Before robbing trains in the States, the Sundance Kid was a cowboy in Alberta
CBC
Long before the first Calgary Stampede, the city attracted a different kind of cowboy.
Harry Longabaugh — better known as the Sundance Kid — is perhaps most famous for his daring bank and train robberies as part of Butch Cassidy’s Wild Bunch. But the American outlaw’s short stint as a cowboy and businessman in southern Alberta is a lesser-known chapter of Wild West history.
Records suggest the Sundance Kid spent about three years in Alberta in the early 1890s. He reportedly worked as a ranch hand at the Bar U Ranch south of Longview, opened a saloon at Calgary’s Grand Central Hotel, and was arrested by the North-West Mounted Police for allegedly abusing animals.
“It was an interlude in this peripatetic lifestyle … of wandering around, ranching, cowboying, and occasionally robbing a train or a bank or a mine or something,” said American writer and researcher Daniel Buck.
Buck and his wife, Anne Meadows, author of Digging up Butch and Sundance, had been researching the outlaw duo’s time in South America — including trying to solve the mystery of whether or not they died in a 1908 shootout with Bolivian cavalry — when they heard in passing that the Kid had spent time in Canada.
Their research in the early 1990s brought to light everything from 1891 Alberta census records listing Longabaugh as a 25-year-old horse breaker at the Bar U Ranch, to a November 1901 article in the Calgary Herald mentioning that a "former Calgarian" by the same name was wanted for murder in Texas.
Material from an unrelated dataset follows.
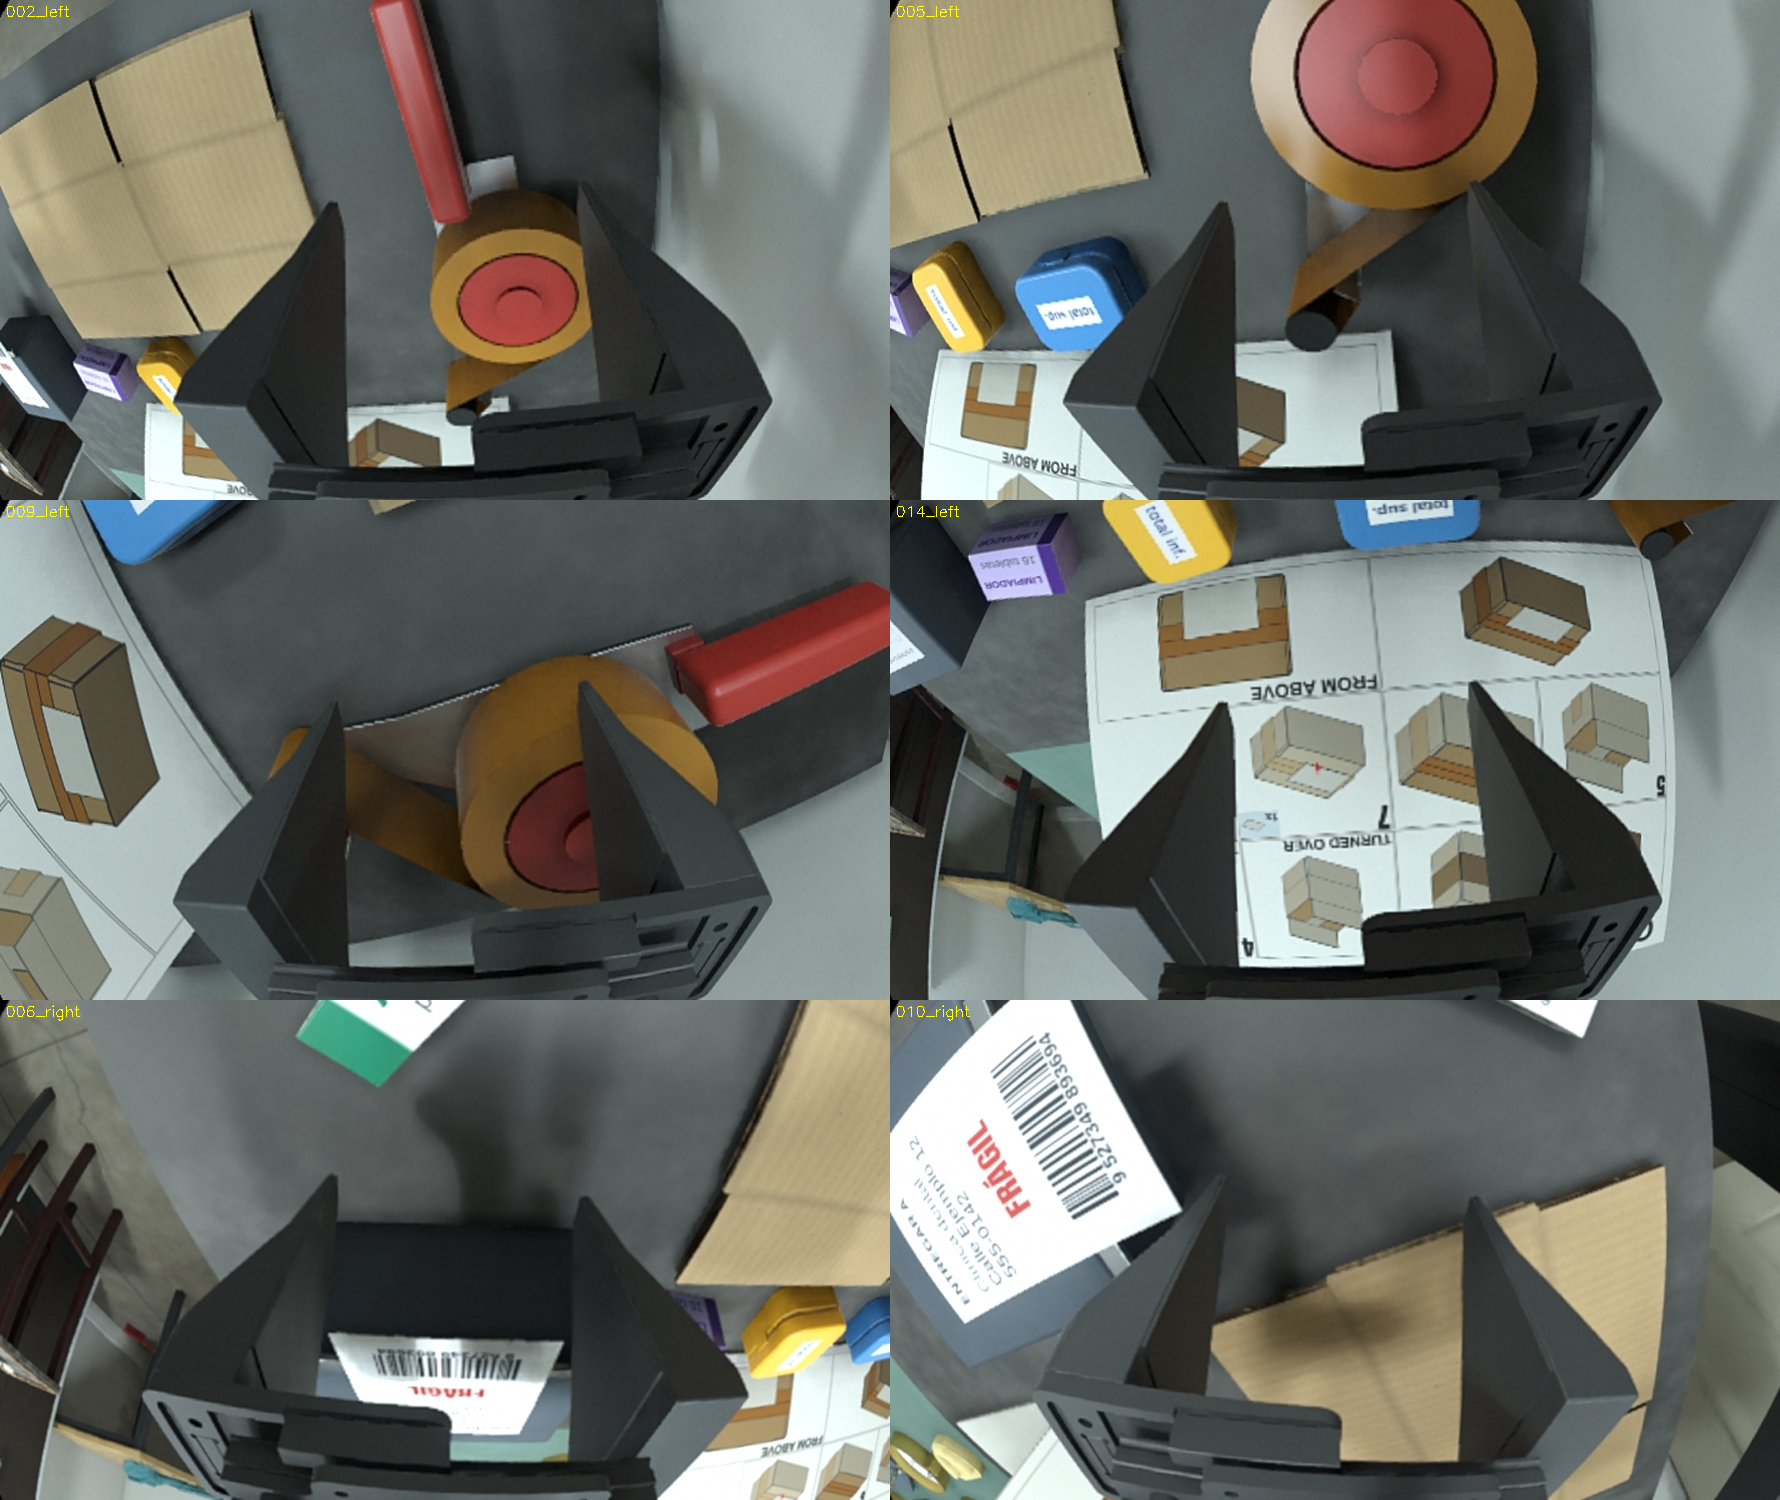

Buck’s findings surprised him, as while the Sundance Kid had been written about extensively in books and articles by that point, Longabaugh’s time in Canada had been glossed over for the most part.
“The history of Sundance in Canada was unknown to people in the United States,” Buck said.
He and Meadows published their findings in the winter 1993 edition of the Western Outlaw-Lawman History Association Journal.
Aside from being charged with animal cruelty in Calgary and having those charges dropped shortly after — which Buck says he was most likely framed for — the Kid stayed out of trouble during his time north of the border.
Much of Longabaugh’s life is shrouded in mystery.
Between his release from an 18-month prison sentence in Sundance, Wyo., for theft in 1889 to being suspected of taking part in a train robbery in 1892, there was practically no trace of him in the States. Records of his time in Canada help fill in those blanks.
Toronto Star crime reporter Peter Edwards, co-author of The Encyclopedia of Canadian Organized Crime, said coming to Canada was common for American outlaws, pointing out that infamous gangster Al Capone is rumoured to have hid out in Moose Jaw, Sask.
"American authorities couldn't pursue them,” Edwards said.